While serving as chairman of the Senate Communications Subcommittee
in 1981, Goldwater introduced landmark legislation proposing several
changes to the Communications Act affecting amateurs.  In 1982,
Congress finally approved and President Reagan signed what came to
be known as the Goldwater Amateur Radio legislation, enacted as
Public Law 97-259.  The measure established the Amateur Auxiliary
and the volunteer examination programs, permitted 10-year license
terms, and exempted Amateur Radio from the secrecy provisions in the
Communications Act.  The Goldwater bill also ended years of
Congressional wrangling and authorized the FCC to set RFI
susceptibility standards for home electronic devices.
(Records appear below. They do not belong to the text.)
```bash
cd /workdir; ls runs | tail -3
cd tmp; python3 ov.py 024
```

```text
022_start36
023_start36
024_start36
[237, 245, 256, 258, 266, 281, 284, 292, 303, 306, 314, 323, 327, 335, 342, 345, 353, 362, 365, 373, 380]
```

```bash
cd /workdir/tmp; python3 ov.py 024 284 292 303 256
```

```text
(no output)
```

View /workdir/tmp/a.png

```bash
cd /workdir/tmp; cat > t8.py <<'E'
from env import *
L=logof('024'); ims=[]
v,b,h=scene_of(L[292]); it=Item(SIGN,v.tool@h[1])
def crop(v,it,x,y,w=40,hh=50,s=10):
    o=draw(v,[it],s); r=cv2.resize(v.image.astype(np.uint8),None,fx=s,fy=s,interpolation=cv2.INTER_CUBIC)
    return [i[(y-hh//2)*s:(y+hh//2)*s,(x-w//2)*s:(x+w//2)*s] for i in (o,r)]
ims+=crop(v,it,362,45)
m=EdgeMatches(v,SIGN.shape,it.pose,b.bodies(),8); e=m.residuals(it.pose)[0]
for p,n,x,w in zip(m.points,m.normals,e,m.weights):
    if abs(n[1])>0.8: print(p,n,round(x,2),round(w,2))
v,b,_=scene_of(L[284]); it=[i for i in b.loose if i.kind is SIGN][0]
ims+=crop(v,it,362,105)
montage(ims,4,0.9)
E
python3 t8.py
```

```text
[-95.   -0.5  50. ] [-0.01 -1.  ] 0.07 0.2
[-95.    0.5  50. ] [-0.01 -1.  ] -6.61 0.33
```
A year later, President Reagan signed into law a bill including a
Goldwater amendment that allowed the recovery of costs in the
Volunteer Examiner program (the FCC didn't authorize the plan until
months later, however).

At one point in his ham radio career, Goldwater operated as K3UIG
from his Senate office and as K7UGA when he was home in Arizona. He
called his Arizona ham shack ''bash-hal-ne-ae,'' which he said was
Navajo for ''music from iron'' or ''metal that talks.''

Goldwater was a life member of the ARRL.  He was elected president
of the Quarter Century Wireless Association in 1971.  A pilot during
World War II, he held the rank of General in the Air Force Reserve
and was an active member of Air Force MARS.  During the Vietnam War
era, Goldwater handled hundreds of thousands of phone patches.  He
also held a pilot's license and occasionally operated aeronautical
mobile.

In 1983, Amateur Radio paid homage to Goldwater as ''its
governmental protector and advocate'' by establishing the $5000 ARRL
Scholarship to Honor Barry Goldwater, K7UGA.  In announcing the
scholarship, then-ARRL Washington Area Coordinator Perry Williams,
W1UED, said that Goldwater's Amateur Radio involvement had ''brought
joy to thousands of members of the armed services stationed
overseas, and through his professional career, he has exemplified
the principles of commitment and service to one's country and fellow
citizens.''

Then-FCC Chairman Mark Fowler said the Amateur Radio community was
lucky to have Goldwater as its ''elder statesman'' in government and
noted that the FCC often had Goldwater review ham-related proposals
before it took action on them.

The Goldwater scholarship, administered by the ARRL Foundation, is
awarded each year to a deserving radio amateur to encourage a spirit
of achievement and dedication in the field of communication.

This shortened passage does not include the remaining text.